Em busca da liberdade

O caminho para Sônia finalmente retomar para a sua família originária ainda é incerto. Após o resgate, a família Borba pediu a adoção de Sônia, o reconhecimento da relação socioafetiva e segue argumentando que ela é “da família”. 

“O argumento é sempre o bem-estar de Sônia, para negar que ela conviva com sua família originária. Isso vindo de pessoas que não deram educação para essa menina, que não deixaram que ela tivesse convivência comunitária, que não fizeram sequer os documentos dela. 

Sônia foi ter o primeiro documento em 2019, já com mais de 40 anos, foi ter plano de saúde em 2021”, indigna-se a auditora fiscal Luciana Carvalho. “A irmã caçula de Sônia, que geralmente fala em nome da família de Jesus, é formada em serviço social, tem um irmão que é técnico de segurança do trabalho. Todos os seis irmãos têm em comum que aprenderam a ler, a escrever, e estudaram, o que não aconteceu com a Sônia”, detalha.

“A gente tem a felicidade e a alegria de descobrir que ela está viva, entretanto, o caso da Sônia deixa explícitos as desigualdades sociais, as expressões da desigualdade social, porque é uma questão política, financeira, racial, de gênero, tudo se mistura, e o resultado é um só: quem pode mais tem direito a mais direitos, e quem pode menos tem direito de menos”, avalia Marta de Jesus. 

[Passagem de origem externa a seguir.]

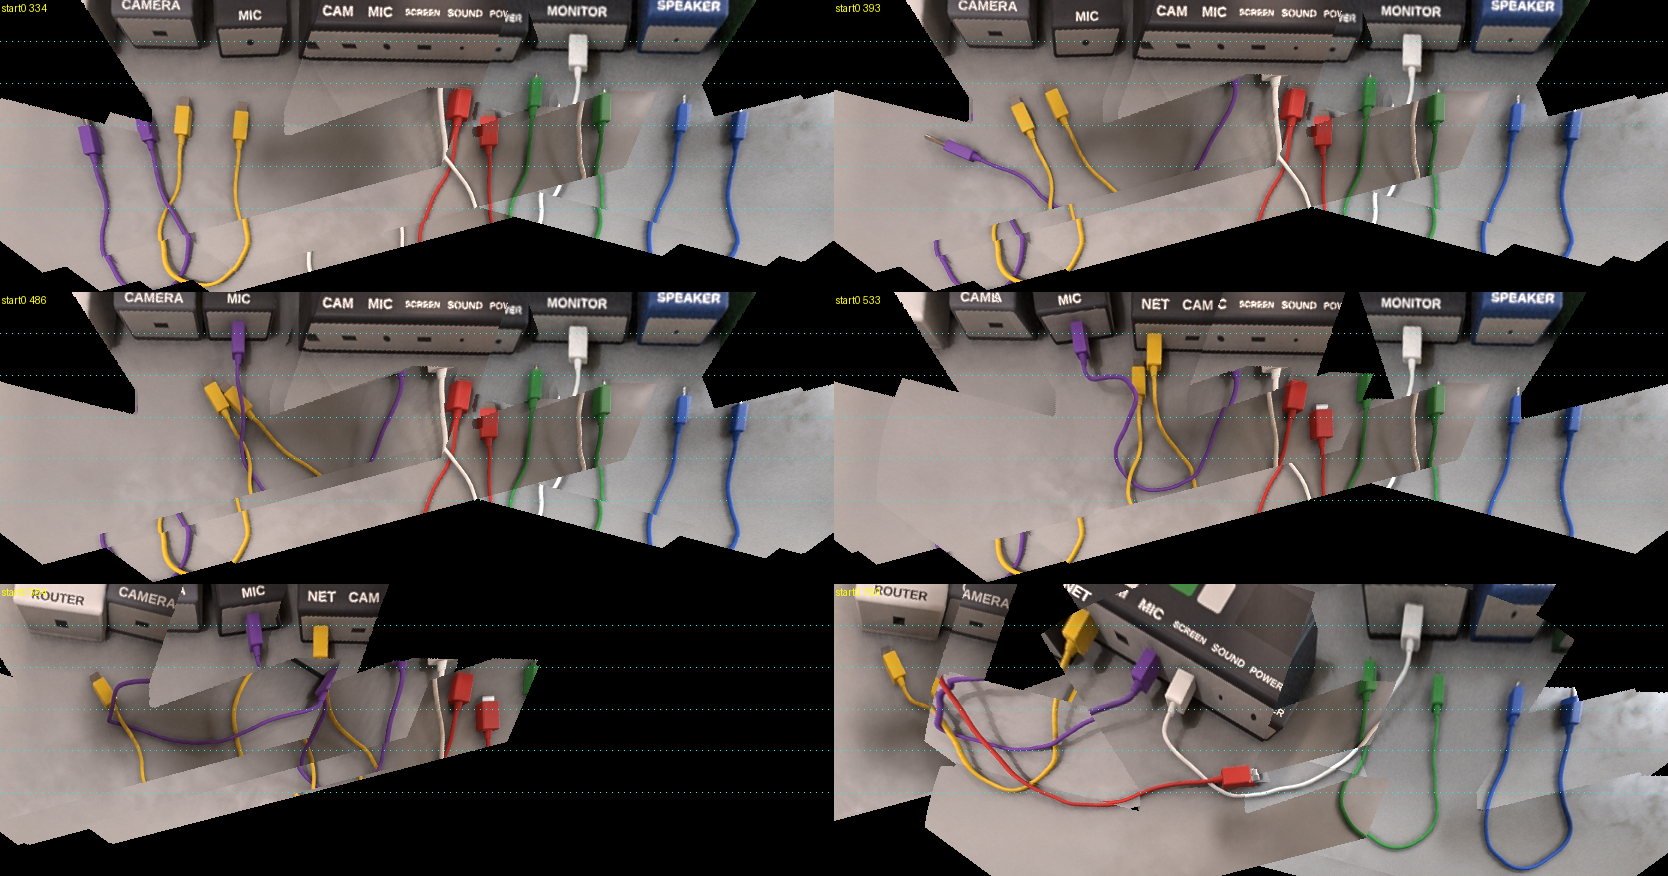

Para ela, a necessidade pode levar qualquer pessoa a uma situação de exploração: “Imagina uma pessoa deficiente que não fala, que não escuta, que não tem instrução, que nunca estudou, que nunca socializou com ninguém, que não sabe que tem família. Aí é uma situação que se perpetua se não tiver alguém que fale por ela”, analisa.

Mobilização

O movimento pela liberdade de Sônia conta com o apoio de diversas entidades de classe e movimentos sociais. “Precisamos de pressão. Pressionar para que o ministro André Mendonça envie o Habeas Corpus para a segunda turma do STF, para a segunda turma julgar com base nos autos (e libertá-la). Também reivindica para a Justiça do trabalho julgar a Ação Civil Pública garantindo os direitos trabalhistas de Sônia e para a Justiça de Santa Catarina julgar improcedente a ação de reconhecimento socioafetivo pleiteada pela família Borba”, resume Luciana Carvalho.

“Também é preciso pressionar para que a Justiça possa julgar em favor do auditor fiscal do trabalho Humberto Camasmie, que não violou sigilo profissional”, acrescenta.O Conselho Nacional de Justiça recomendou ao Ministério dos Direitos Humanos e da Cidadania (MDHC) que garanta o respeito aos direitos fundamentais da Sônia Maria de Jesus e ao STF que promova o julgamento de mérito do HC nº 232.303, assegurando prioridade na tramitação.

O Ministério dos Direitos Humanos e da Cidadania (MDHC) acompanha de perto o caso de Sônia. Segundo a ministra Macaé Evaristo, o caso expõe uma grave falha no sistema de proteção às vítimas de trabalho escravo doméstico, especialmente em situações envolvendo pessoas com deficiência. Além disso, o MDHC está em fase de reformulação do Plano Nacional de Erradicação do Trabalho Escravo, que incluirá protocolos específicos para populações em situações de maior vulnerabilidade.